Having come to know several RRT members, I cannot help but feel sad both for those RRT members who were nonrenewed--just as I would feel sad for any person who loses his or her job--and for those RRT and IRT members who will stay on in a climate increasingly afflicted with pressure to reach particular decisions, stress, and waning morale. But with all respect to the members of the RRT and the IRT, my principal concern is not for them. It is for the thousands of refugee claimants, present and future, who depend on the RRT and IRT for fair and independent evaluation of their cases.

Among us we might have different views about precisely which ingredients are essential to fair procedure. But I suspect we all agree that above everything else, one feature is indispensable--an unbiased adjudicator. If it is justice that one desires, and not politics, the adjudicator must base the factual findings solely on the evidence and the legal conclusions solely on his or her honest and well-considered interpretations of the applicable laws, not on the basis of the adjudicator's personal interest. In all candor, I do not see how that is even remotely possible when every adjudicator is made to feel "if I rule in favor of the applicant, I could lose my job." From my own conversations with several RRT members, there is no doubt whatever that, rightly or wrongly, they perceive precisely that kind of pressure.

To be sure, there are countries in which the situation is worse. In Colombia, the drug cartel makes it known that federal judges risk their lives by ruling unfavorably to the defendants. In Australia, the Minister of Immigration is not threatening the lives of RRT or IRT members; he is threatening only their livelihoods. But the difference is just one of degree. The principle is the same: The adjudicator's own personal interests cannot be made to hinge on his or her decision. If it is otherwise, can anyone seriously maintain that a fair hearing is possible? Would any readers of this article want their cases to be decided by people who had been told in no uncertain terms that they could lose their jobs by ruling in your favor?

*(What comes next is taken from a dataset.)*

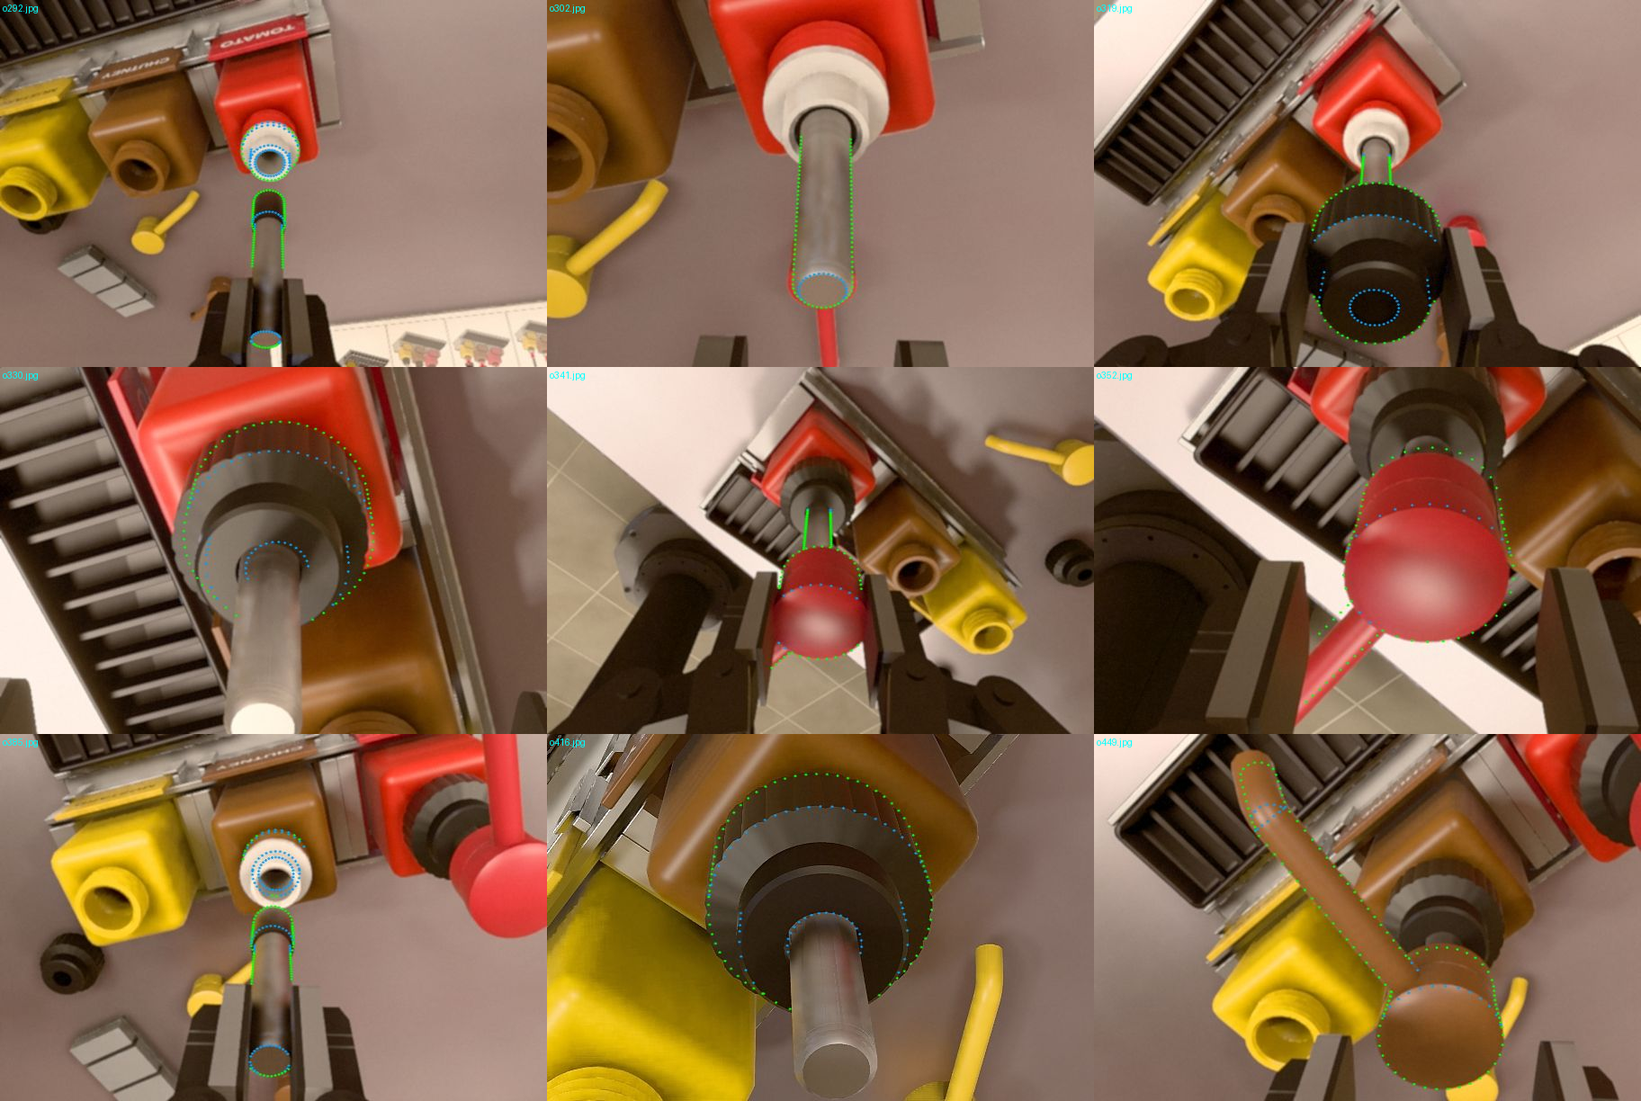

In an attempt to justify this sequence of explicit warnings followed by mass nonrenewals, it is sometimes discreetly whispered that some of the RRT members had been appointed solely because of their political or personal connections in the first place. Thus, the argument seems to run, the Minister is merely replacing poorly qualified individuals with those who have better credentials.

I have no idea to what extent the premise is true. But even if one assumes a high correlation between those individuals whose initial qualifications were seen as unimpressive and those who were actually nonrenewed--a premise that no one has even asserted, much less demonstrated--it does not improve the quality of the decisionmaking to pressure RRT or IRT members to reach decisions favorable to the Department.

In response to the comments made in the speech on which the present article was based, the Minister seemed to suggest that he has been misunderstood. As the Minister sees it, RRT members were not threatened with nonrenewal, and were not actually nonrenewed, simply because they ruled against his Department. They were nonrenewed because they were renegades, creating their own law, going off on what the Minister called "frolics" of their own (and for other reasons, such as low productivity).[25]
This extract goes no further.